Imagine trying to study a dark object a mere 300 kilometers across as it moves through its orbit four billion kilometers from Earth. Co-author Thomas Puzia (Pontificia Universidad Católica de Chile) likens the task to observing a mountain of coal against a pitch black sky. The VLT’s X-Shooter spectrograph and FORS2 spectrograph and imager offered the precision needed. The paper calls the reflectance spectrum found here ‘unusual’ and states that it is:
…exhibiting a large drop in its near-UV reflectance and a broad shallow optical absorption feature centered at ?700 nm, which is detected at greater than 4? significance. These features, confirmed through multiple epochs of spectral photometry and spectroscopy, have respectively been associated with ferric oxides and phyllosilicates. The spectrum bears striking resemblance to those of some C-type asteroids, suggesting that 2004 EW95 may share a common origin with those objects.
The presence of ferric oxides and phyllosilicates marks 2004 EW95 as a kind of KBO that had never been found before, implying an origin far closer to the Sun. The phyllosilicate feature in the spectra, say the authors, points to significant heating in this object’s history, possibly radiogenic or the result of either solar irradiation or one or more collisions.

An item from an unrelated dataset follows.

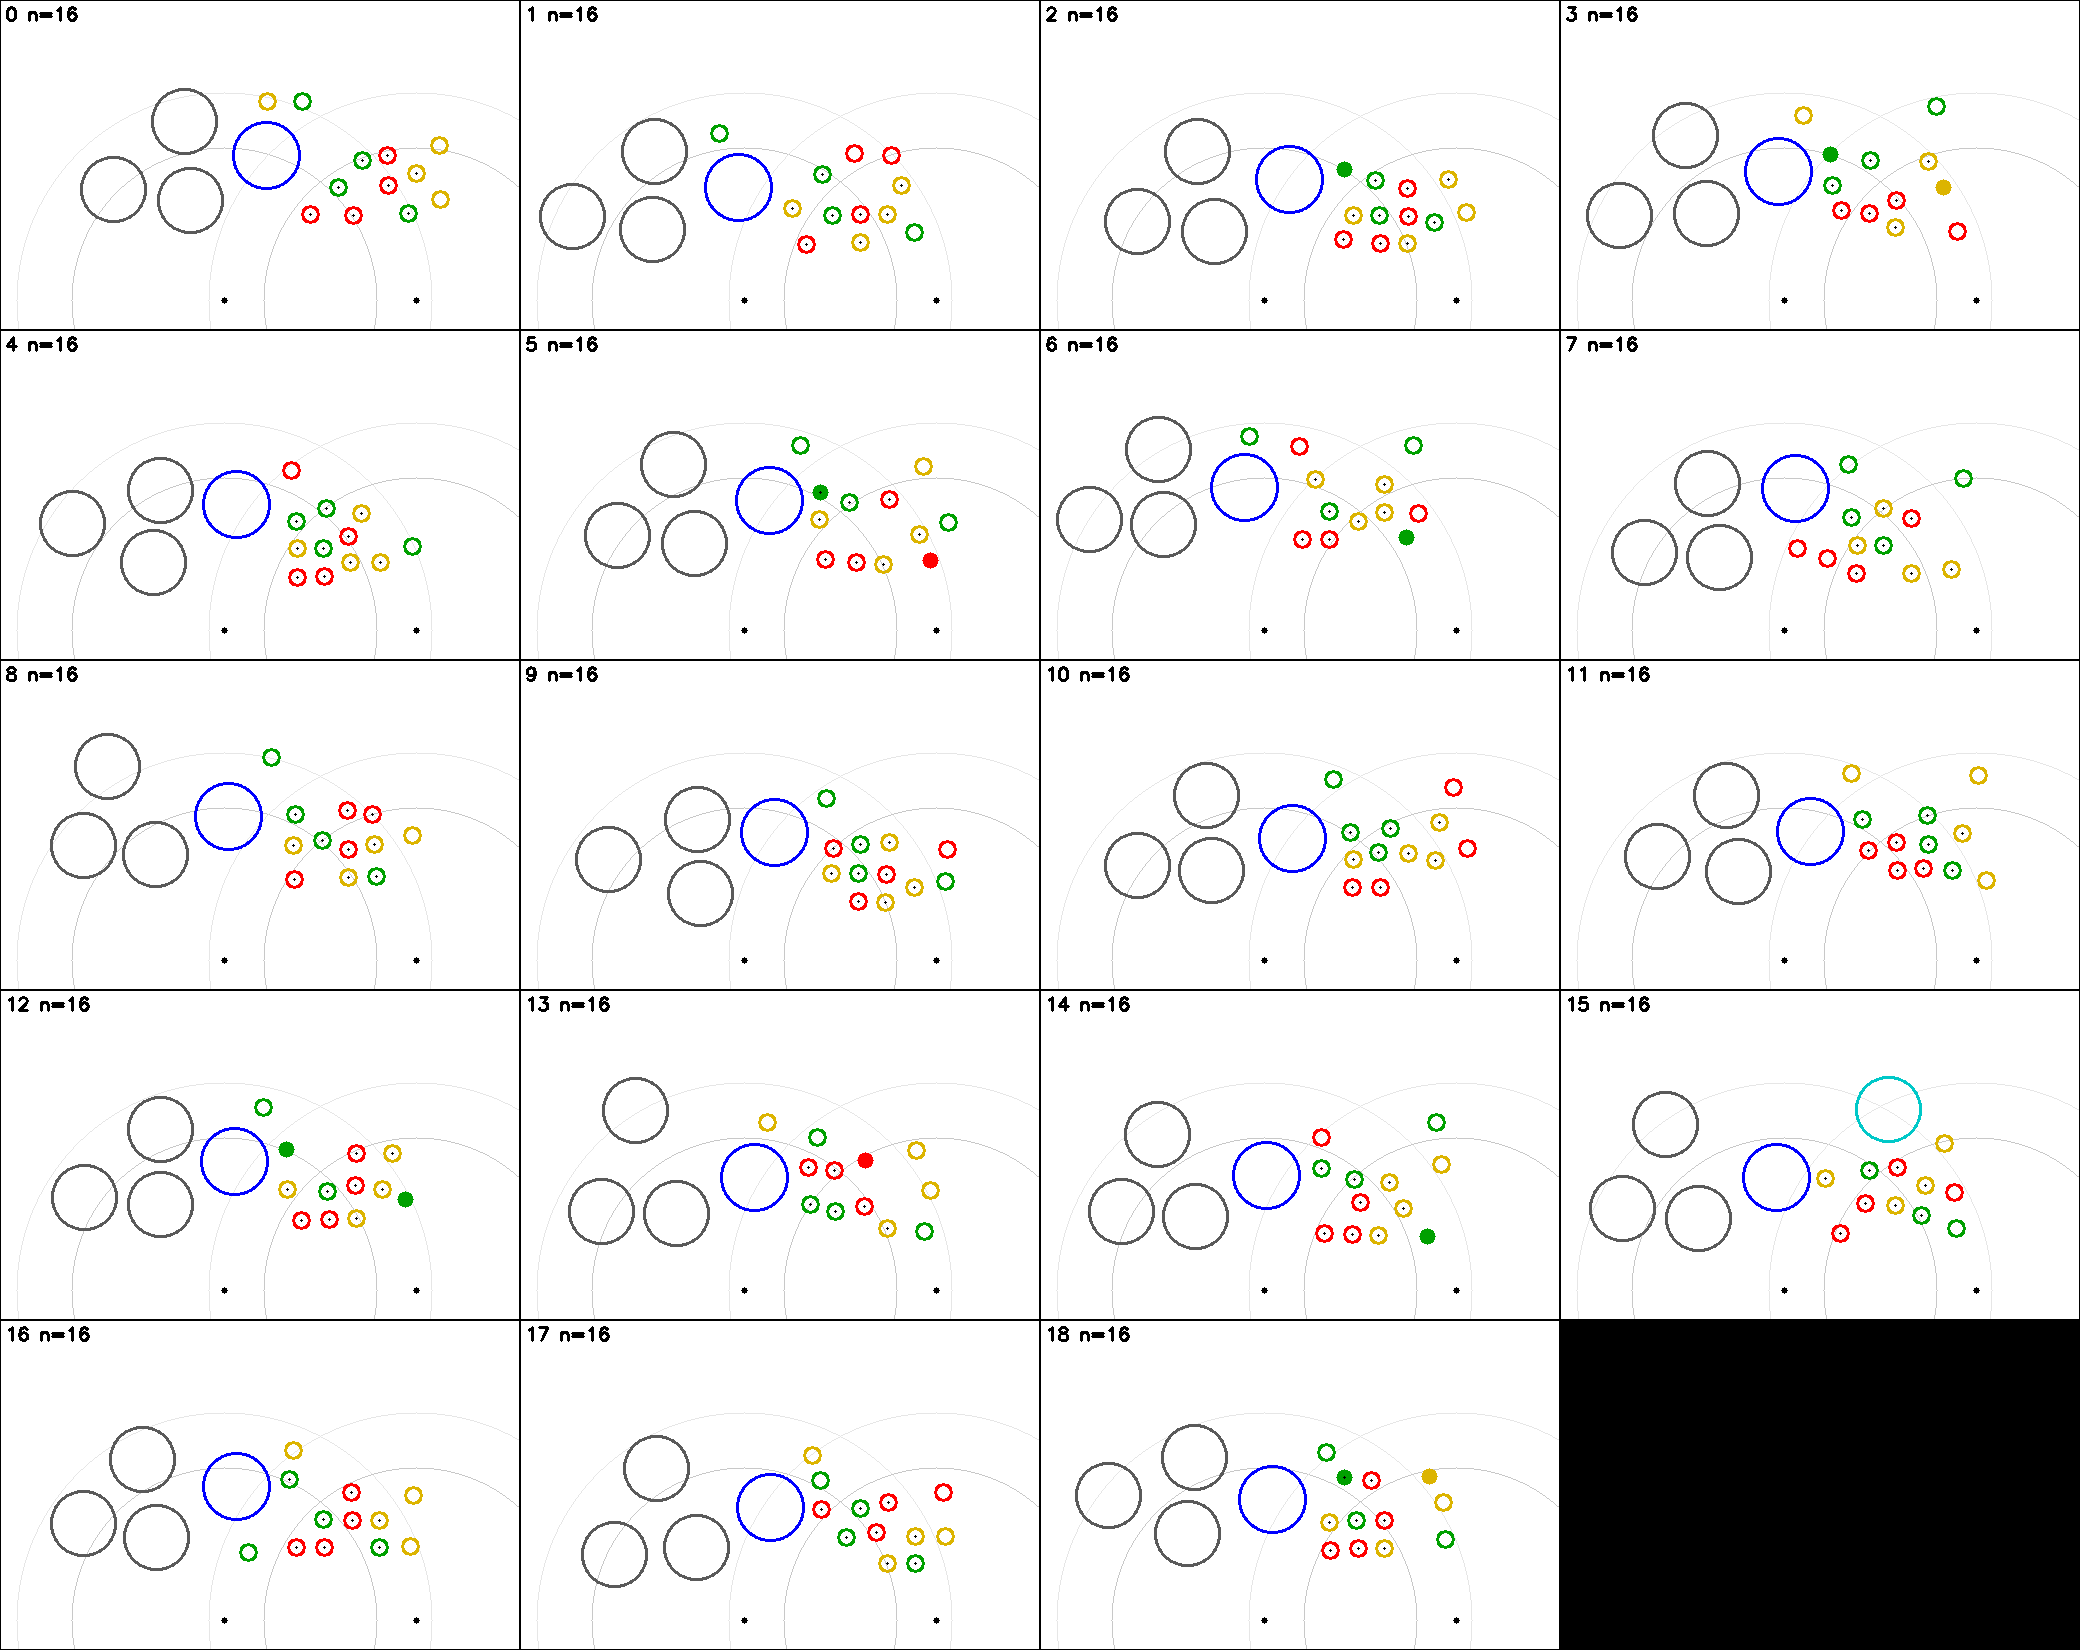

Each of these two features has been independently observed by two separate instruments, and are present in the reported reflectance spectra regardless of which of our solar calibrator targets, or which of two separate spectral extraction techniques, were used in our data reduction.
Thus 2004 EW95 takes us from a prediction made by two dynamical models of the early Solar System and fulfills that prediction in an actual KBO. The ‘grand tack’ model assumes that the early migrations of Jupiter and Saturn would have scattered carbonaceous asteroids that had formed near them and flung them into the outer Solar System, and we would thus expect that 2005 EW95 is not alone in the Kuiper Belt. From the paper:
The striking similarity between 2004 EW95 and certain C-type [carbonaceous] asteroids points to the plausible idea that 2004 EW95 shares a common origin with these objects. Taken together, the spectroscopic similarity to C-type asteroids and the orbital properties of 2004 EW95 are consistent with the idea that this object may have formed near Jupiter among the primordial C-type asteroids (Walsh et al. 2011) and was subsequently emplaced into the Kuiper Belt by the migrating planets.
So we have an object whose spectrum resembles those of primitive carbonaceous asteroids orbiting the Sun in a stable mean motion resonance with Neptune. Its orbit is highly inclined and eccentric, likely the result of dynamical instability and consistent with gas giant migration.
The paper is Seccull et al., ”2004 EW95: A Phyllosilicate-bearing Carbonaceous Asteroid in the Kuiper Belt,” Astrophysical Journal Letters 855, L26 (10 March 2018). Preprint / full text.